If he hadn't lost his mind, Maduro would first of all recognize that it is own government's policies that are the primary root cause and enabler of Venezuela's economic difficulties. Then he would dismantle the price control mechanism that has emptied the shelves of essentials and ignited a black market that tries to provide those essentials, such as toothpaste, toilet paper, cooking oil, and baby formula.

He would stop printing more bolivars. He would cancel the orders he has already placed with foreign printers in France, the United Kingdom, Canada, and Germany. He would fire his Keynesian economic advisors and replace them with people with at least a modicum of common sense.

He might start by hiring a taxicab driver in Caracas by the name of Wilfredo Alarcon who explained to a Wall Street Journal reporter what would happen as a result of Maduro's remedies:

Everything … goes up when you do something like this. Tomorrow a corncake will cost more. Everyone will raise prices [especially including] those who deliver food.

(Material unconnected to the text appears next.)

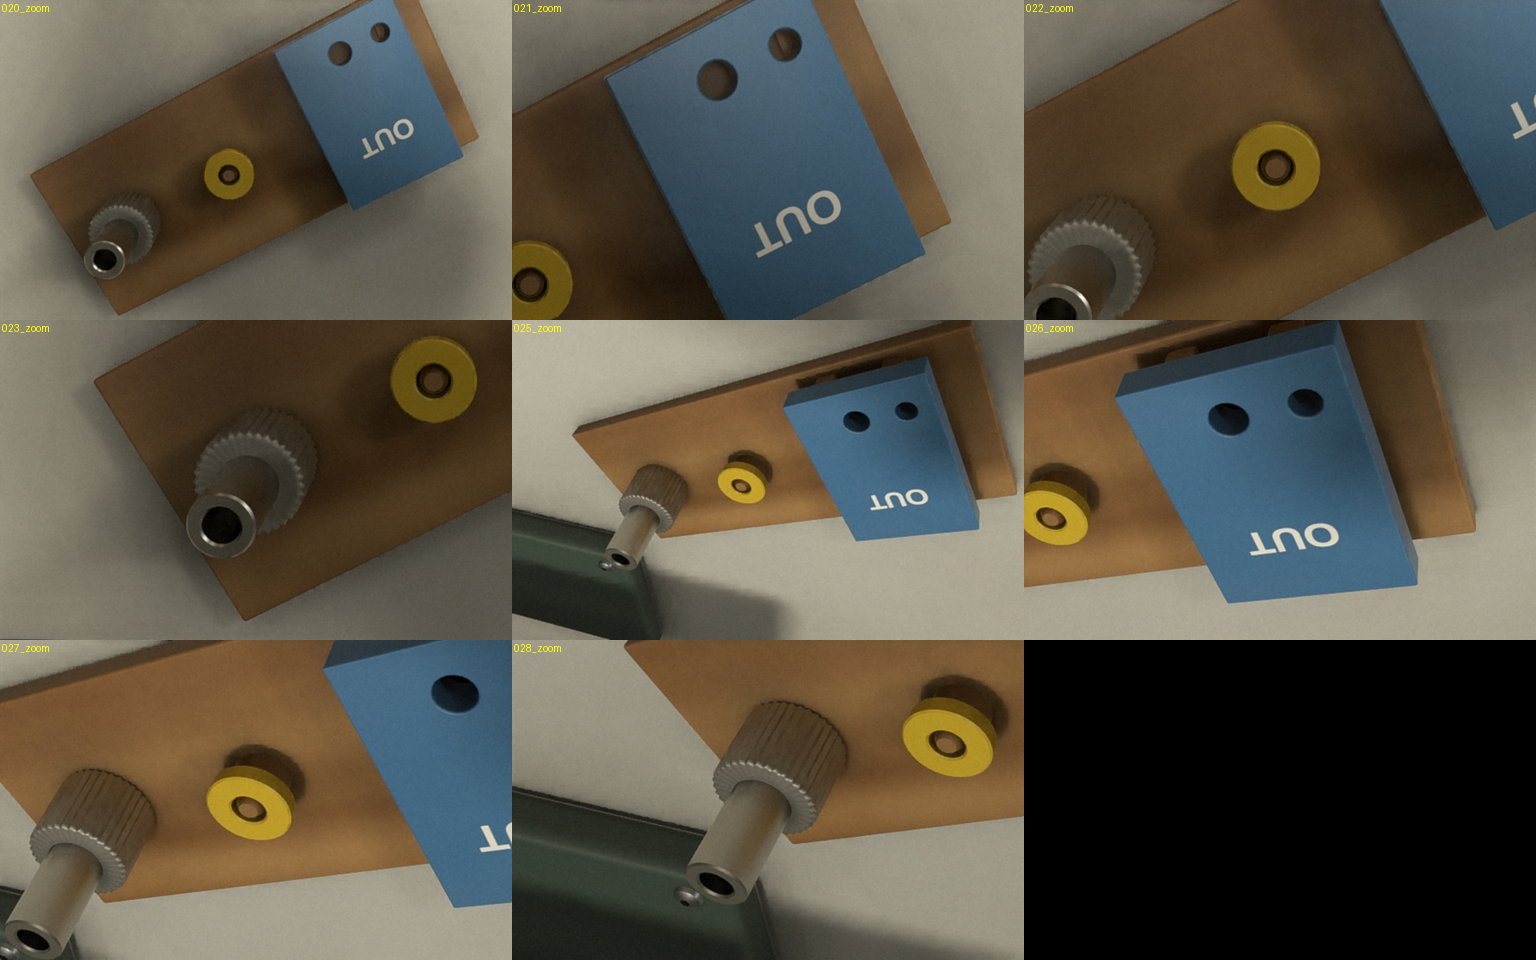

Happily, Maduro's economic insanity is generating some modest push-back from opposition in the government as well as some unhappy citizens who clashed with police on Wednesday night. Parliament speaker Henry Ramos Allup said, “In the next few days we will have to present a concrete proposal for the departure of that national disgrace that is the government.” Ramos Allup's problems are compounded by the complicit Supreme Court inhabited entirely by Maduro appointees who have ruled that the decree announced in January by Maduro granting himself unlimited powers for 60 days was constitutional. Ramos Allup attacked that decision, saying that if what the court “has done is not a coup, I don't know what to call it.”

In increasingly unsuccessful attempts to direct people's attention away from his administration's manic policies, Maduro arrested Leopoldo Lopez, a leader of the Popular Will party and former mayor of the Chacao Municipality of Caracas, charging him with inciting violence that is beginning to escalate in to his policies. Said Maduro: “I said, ‘Send him to jail,' and that's what happened … that's what will happen with all of the fascists. I won't allow him to challenge the people of Venezuela [or] the constitution.”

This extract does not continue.